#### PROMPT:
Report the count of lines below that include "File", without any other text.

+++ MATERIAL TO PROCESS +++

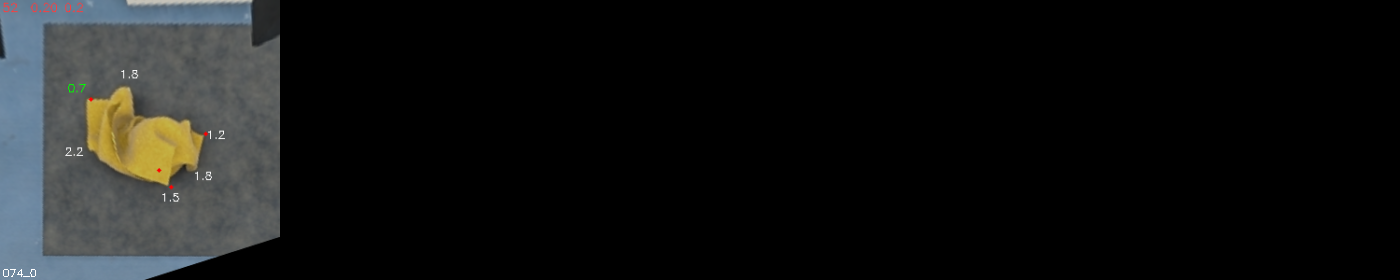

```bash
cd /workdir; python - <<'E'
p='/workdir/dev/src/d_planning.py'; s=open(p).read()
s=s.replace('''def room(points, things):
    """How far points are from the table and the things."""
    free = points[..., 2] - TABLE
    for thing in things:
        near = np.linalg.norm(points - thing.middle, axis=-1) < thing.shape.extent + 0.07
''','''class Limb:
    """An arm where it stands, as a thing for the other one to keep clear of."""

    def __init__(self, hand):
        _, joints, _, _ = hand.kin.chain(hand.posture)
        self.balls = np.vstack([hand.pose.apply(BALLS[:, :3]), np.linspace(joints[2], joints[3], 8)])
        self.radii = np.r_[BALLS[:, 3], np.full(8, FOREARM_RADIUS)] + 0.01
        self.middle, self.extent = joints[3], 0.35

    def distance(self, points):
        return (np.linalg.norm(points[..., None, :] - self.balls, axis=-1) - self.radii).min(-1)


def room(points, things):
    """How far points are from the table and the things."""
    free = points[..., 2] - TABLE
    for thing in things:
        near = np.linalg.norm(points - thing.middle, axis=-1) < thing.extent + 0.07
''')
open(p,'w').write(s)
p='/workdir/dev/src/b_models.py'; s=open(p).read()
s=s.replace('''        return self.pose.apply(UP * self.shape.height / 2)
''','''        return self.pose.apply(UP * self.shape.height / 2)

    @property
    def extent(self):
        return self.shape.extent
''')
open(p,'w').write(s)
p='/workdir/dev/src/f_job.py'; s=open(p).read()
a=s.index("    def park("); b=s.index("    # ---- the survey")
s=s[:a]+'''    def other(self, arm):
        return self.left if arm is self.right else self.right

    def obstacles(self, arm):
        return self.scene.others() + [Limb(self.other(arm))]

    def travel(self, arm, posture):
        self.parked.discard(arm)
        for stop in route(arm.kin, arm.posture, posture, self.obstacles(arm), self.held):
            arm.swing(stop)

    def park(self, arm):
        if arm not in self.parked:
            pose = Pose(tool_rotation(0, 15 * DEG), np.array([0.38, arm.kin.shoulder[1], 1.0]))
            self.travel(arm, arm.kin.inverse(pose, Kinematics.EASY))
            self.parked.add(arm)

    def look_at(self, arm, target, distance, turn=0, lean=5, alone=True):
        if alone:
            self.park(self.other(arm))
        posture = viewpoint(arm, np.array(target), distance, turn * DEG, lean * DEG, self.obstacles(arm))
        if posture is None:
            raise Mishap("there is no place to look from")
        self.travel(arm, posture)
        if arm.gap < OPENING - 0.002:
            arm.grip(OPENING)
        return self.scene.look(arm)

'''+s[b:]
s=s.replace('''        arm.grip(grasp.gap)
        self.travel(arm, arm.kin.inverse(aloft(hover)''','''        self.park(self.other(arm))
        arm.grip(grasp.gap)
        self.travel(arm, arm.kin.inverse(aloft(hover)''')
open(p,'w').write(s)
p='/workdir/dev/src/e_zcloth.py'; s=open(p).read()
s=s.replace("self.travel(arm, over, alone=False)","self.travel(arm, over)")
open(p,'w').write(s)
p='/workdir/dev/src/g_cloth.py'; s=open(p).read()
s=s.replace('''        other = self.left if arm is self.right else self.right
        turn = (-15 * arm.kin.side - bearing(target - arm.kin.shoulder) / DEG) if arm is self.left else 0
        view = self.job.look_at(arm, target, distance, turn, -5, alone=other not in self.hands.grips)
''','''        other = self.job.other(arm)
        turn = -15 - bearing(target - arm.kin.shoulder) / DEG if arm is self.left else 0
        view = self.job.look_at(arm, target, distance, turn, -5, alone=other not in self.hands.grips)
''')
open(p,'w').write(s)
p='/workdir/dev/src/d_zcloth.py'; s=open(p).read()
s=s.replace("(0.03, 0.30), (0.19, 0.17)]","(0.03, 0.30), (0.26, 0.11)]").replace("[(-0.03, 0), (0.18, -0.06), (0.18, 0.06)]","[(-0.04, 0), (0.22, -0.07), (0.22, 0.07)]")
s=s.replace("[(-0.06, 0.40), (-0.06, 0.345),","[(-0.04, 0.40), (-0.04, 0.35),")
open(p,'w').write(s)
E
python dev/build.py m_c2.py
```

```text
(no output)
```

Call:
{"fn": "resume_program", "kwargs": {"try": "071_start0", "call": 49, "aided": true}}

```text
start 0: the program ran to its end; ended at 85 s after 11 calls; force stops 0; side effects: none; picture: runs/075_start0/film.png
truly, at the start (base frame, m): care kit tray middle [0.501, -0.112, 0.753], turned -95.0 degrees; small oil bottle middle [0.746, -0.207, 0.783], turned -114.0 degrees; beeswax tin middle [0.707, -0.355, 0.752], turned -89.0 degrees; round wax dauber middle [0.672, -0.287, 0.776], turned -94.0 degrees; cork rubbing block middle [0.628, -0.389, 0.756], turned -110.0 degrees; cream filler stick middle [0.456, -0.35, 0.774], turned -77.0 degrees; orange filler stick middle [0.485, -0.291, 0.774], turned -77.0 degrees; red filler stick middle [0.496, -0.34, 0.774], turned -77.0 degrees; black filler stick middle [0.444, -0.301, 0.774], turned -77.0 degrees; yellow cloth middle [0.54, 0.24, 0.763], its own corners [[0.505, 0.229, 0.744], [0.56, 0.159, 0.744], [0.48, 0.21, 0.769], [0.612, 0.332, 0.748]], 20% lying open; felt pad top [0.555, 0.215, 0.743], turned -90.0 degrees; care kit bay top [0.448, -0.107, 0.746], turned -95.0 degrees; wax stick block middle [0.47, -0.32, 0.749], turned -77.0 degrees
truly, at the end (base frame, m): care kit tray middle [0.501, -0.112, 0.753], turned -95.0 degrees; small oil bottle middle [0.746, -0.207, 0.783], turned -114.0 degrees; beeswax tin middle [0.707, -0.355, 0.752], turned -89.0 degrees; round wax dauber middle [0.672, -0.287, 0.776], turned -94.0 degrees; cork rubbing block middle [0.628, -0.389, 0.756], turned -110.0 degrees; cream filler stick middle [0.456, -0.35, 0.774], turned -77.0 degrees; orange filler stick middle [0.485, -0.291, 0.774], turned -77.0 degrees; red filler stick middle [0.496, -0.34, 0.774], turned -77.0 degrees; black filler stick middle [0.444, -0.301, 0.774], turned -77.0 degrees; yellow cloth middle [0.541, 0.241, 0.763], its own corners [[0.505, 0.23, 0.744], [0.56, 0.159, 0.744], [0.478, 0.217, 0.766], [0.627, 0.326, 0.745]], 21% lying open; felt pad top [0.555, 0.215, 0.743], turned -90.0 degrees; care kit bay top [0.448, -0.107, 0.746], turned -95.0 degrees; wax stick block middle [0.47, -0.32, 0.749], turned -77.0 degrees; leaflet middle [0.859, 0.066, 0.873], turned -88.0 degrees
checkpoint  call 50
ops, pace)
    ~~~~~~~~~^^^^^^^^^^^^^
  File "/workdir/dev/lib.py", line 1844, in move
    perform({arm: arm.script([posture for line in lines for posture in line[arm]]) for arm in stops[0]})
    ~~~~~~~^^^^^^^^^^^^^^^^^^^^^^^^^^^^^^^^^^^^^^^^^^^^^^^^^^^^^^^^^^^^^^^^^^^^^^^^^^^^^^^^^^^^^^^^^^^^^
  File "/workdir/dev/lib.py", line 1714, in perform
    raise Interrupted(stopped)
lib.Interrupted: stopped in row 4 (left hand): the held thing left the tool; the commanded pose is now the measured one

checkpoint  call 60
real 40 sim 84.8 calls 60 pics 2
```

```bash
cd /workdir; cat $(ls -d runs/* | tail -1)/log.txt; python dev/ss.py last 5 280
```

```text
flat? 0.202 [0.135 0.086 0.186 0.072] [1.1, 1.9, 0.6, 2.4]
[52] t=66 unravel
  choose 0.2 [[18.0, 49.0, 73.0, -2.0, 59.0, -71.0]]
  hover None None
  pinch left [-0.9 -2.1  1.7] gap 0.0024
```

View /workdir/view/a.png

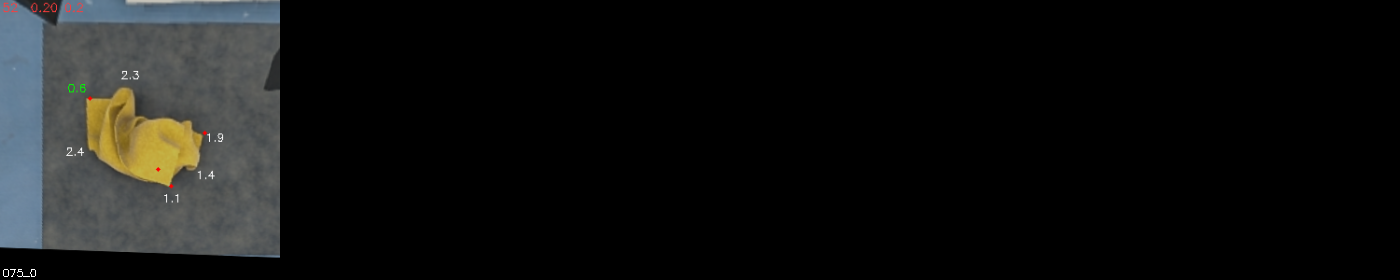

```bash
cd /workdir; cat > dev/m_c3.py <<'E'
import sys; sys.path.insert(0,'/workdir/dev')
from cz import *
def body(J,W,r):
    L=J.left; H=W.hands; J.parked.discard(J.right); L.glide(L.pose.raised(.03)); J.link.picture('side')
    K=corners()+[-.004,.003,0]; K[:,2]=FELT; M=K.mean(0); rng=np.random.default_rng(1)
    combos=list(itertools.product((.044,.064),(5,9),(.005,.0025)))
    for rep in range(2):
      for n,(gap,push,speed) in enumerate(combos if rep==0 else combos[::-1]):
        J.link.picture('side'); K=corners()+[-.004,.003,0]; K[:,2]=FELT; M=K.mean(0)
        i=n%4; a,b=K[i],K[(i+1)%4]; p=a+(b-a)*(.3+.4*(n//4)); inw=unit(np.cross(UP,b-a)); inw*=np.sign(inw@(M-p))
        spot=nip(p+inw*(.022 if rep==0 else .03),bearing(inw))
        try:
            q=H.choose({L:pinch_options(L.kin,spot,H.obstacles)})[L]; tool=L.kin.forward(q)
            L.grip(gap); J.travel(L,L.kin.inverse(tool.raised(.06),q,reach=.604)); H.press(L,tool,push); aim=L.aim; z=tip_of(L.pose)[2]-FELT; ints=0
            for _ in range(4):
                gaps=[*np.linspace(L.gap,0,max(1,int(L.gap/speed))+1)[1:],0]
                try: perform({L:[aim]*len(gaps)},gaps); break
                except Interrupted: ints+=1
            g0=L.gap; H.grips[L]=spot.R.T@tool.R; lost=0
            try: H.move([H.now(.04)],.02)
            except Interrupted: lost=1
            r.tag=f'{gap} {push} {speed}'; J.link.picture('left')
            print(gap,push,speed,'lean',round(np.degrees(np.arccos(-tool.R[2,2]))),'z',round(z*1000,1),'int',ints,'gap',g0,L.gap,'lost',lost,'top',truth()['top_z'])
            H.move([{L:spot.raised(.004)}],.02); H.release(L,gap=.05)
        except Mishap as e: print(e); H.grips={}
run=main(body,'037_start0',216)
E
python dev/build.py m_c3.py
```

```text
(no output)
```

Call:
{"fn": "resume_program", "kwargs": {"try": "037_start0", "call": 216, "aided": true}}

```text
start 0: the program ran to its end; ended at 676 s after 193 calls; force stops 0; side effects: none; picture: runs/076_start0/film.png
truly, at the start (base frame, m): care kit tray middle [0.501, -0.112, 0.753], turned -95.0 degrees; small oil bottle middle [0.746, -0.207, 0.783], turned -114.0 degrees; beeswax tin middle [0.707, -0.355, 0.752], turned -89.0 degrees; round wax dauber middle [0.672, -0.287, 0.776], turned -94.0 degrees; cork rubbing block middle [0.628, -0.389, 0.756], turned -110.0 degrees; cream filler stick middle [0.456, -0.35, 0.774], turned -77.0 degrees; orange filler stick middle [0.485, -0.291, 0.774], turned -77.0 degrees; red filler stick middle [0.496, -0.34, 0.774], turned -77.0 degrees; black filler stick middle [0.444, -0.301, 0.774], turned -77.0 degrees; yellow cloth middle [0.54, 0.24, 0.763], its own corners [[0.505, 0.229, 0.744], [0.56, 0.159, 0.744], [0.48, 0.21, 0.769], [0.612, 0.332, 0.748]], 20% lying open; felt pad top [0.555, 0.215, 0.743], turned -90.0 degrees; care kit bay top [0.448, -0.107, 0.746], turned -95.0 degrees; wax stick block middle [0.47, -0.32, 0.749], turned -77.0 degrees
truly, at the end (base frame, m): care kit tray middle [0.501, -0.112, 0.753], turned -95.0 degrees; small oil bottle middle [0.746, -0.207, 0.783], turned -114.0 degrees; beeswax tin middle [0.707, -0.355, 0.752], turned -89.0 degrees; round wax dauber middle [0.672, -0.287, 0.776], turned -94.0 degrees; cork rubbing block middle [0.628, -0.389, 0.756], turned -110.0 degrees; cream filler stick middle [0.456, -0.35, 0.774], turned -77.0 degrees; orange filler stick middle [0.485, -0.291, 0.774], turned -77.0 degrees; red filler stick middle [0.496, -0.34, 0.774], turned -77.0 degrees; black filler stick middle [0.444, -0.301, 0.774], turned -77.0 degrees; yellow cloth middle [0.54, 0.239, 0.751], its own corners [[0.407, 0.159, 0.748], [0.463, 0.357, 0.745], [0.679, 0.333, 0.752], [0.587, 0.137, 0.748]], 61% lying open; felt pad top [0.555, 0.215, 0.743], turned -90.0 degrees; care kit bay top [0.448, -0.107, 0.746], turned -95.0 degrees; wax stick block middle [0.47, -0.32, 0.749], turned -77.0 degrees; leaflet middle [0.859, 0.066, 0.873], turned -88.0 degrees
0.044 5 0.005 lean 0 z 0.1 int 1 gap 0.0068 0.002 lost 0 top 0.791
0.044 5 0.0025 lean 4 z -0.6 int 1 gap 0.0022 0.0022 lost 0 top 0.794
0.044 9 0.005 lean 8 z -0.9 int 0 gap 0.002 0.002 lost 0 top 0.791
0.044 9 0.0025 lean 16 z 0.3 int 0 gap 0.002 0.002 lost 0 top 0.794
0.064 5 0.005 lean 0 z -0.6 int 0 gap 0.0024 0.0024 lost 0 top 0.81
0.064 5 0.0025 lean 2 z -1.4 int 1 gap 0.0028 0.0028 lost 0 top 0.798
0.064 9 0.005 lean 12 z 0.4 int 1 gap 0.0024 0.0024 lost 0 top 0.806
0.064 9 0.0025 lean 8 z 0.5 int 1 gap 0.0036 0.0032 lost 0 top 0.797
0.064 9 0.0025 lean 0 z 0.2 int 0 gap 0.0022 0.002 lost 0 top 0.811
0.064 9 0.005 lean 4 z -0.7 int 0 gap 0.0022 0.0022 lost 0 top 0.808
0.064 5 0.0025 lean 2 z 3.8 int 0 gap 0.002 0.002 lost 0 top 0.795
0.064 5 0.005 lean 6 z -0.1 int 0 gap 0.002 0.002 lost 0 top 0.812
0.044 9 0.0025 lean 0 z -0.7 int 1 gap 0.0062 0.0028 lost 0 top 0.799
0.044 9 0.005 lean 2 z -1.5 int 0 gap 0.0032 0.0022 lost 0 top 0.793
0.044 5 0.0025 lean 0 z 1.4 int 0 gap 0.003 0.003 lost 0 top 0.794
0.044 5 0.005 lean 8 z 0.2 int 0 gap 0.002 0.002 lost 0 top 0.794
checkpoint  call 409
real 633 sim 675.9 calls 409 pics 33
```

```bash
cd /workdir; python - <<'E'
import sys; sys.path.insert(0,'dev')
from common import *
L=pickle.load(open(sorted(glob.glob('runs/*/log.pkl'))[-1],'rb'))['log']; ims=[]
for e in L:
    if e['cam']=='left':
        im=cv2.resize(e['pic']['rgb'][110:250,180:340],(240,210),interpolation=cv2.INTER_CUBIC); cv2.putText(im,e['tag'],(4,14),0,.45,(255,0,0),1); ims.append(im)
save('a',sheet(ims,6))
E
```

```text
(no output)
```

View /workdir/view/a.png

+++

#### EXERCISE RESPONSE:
2